Author Archives: Food for thought

Power at the Table

This article does an excellent job explaining what really happens at the dinner table. Most people expect dinner with a family to be fun and joyful, but often times it is not. This is not a time where the family forgets all the problems they’ve been facing. This being said, most families use this time to discuss the very problems that will cause arguments and fights. If you are stuck at the table then the parents can berate the children with unwanted questions about school and other activities. Unfortunately, being at the table you are unable to leave because you were drawn there with food and many families, as stated in the article,  eat together on a regular basis.

These negative feelings towards eating dinner with one’s family may start to intrude to other parts of their life. If you are consistently yelled at while you eat dinner you may equate that to different times of the day when you are eating such as breakfast or lunch. Kids may not want to eat lunch at school in fear that they will be forced to argue with those they sit with. As a student that sort of feeling may start to isolate you from your previously friendly group.

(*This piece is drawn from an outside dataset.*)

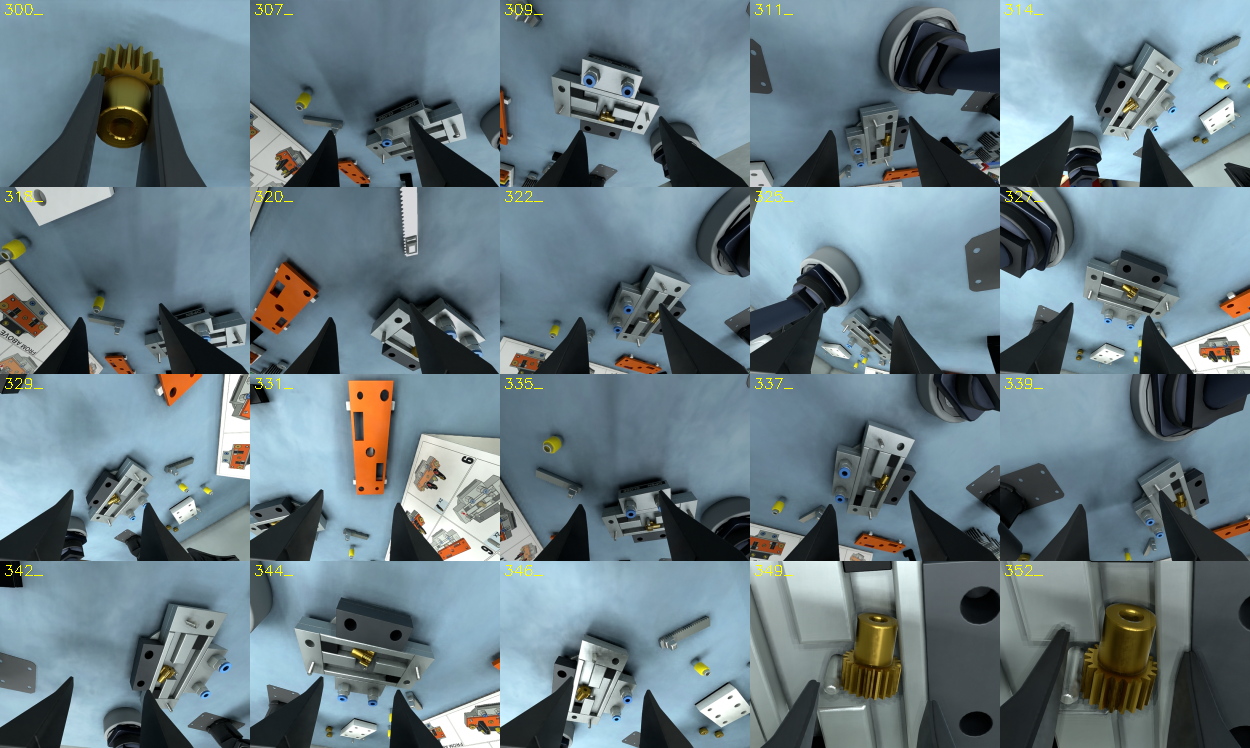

When i was back at home, we barely ate meals with each other. Both my parents worked fairly extensive hours and i was in daycare or had au pairs that lived with us for periods of time. Meals were generally spent in front of TV’s or computers. Every now and then we would eat together and it would be a big meal with all sorts of food. The food was always good and nutritious, but my brothers and I would always be talking about something that my parents had no idea about. If they brought up the subject of school we would instantly become quiet or attempt to avoid the discussion. It wasn’t because we were bad students, but we just understood that our parents could always find some reason we were at fault for something that happened at school, whether it be a bad test grade or not participating in extracurricular activities.


Happy Meals

As I was reading this article I began to think about my own family experiences around the dinner table. All of them are pleasant, but a majority of them are centered around the television. My dad always talked about how as a child his mother would invite his entire family over for dinner every night and how he missed that feeling. Oddly enough, he is usually the one who will turn the television on first thing and won’t say a word throughout the meal unless it pertains to the show. My mom and I use to turn the television off on my dad so that dinner could be the time to tell everyone about your day, but that didn’t go over so well. So now my mom and I just talk over the television about whatever comes to mind. Not a perfect family meal at all, but we still give each other the opportunity outside of dinner to come to one another and talk about whatever need be. From this example, the article was right when it hinted that throughout the years some things that were the norm and maybe even a necessity way back when no longer have the same desired feeling. The article argued a lot about happy family meals linking to a decrease in alcohol and drug abuse. I find myself disagreeing with this statement and agreeing more so that the decrease starts within a family that has well communication skills and trust. Families shouldn’t only have dinner time to open up with their love ones, but any time they please no matter what the activity at hand may be. I have witnessed plenty of friends who’s families have forced them to eat dinner together and right after their meal the child or even parent for that sake  feels so overwhelmed that they lean towards alcohol or drugs for an escape. The article stated an incident where the father would complain about the daughters weight, forcing her to eat less around him and then binge eat behind closed doors. Maybe the father thought he was doing what was right, but bottom line he was only making his daughter less healthy and more overweight. Family dinners shouldn’t be the time where negative feelings flood the table, those feelings should be left at the door. Families should stop worrying about the ideal happy family meal and concentrate more on getting to understand their family members. I’m not saying that happy family meals do not exist, I applaud the ones that do. On the other hand, the ones that struggle with this need to be given deeper thought.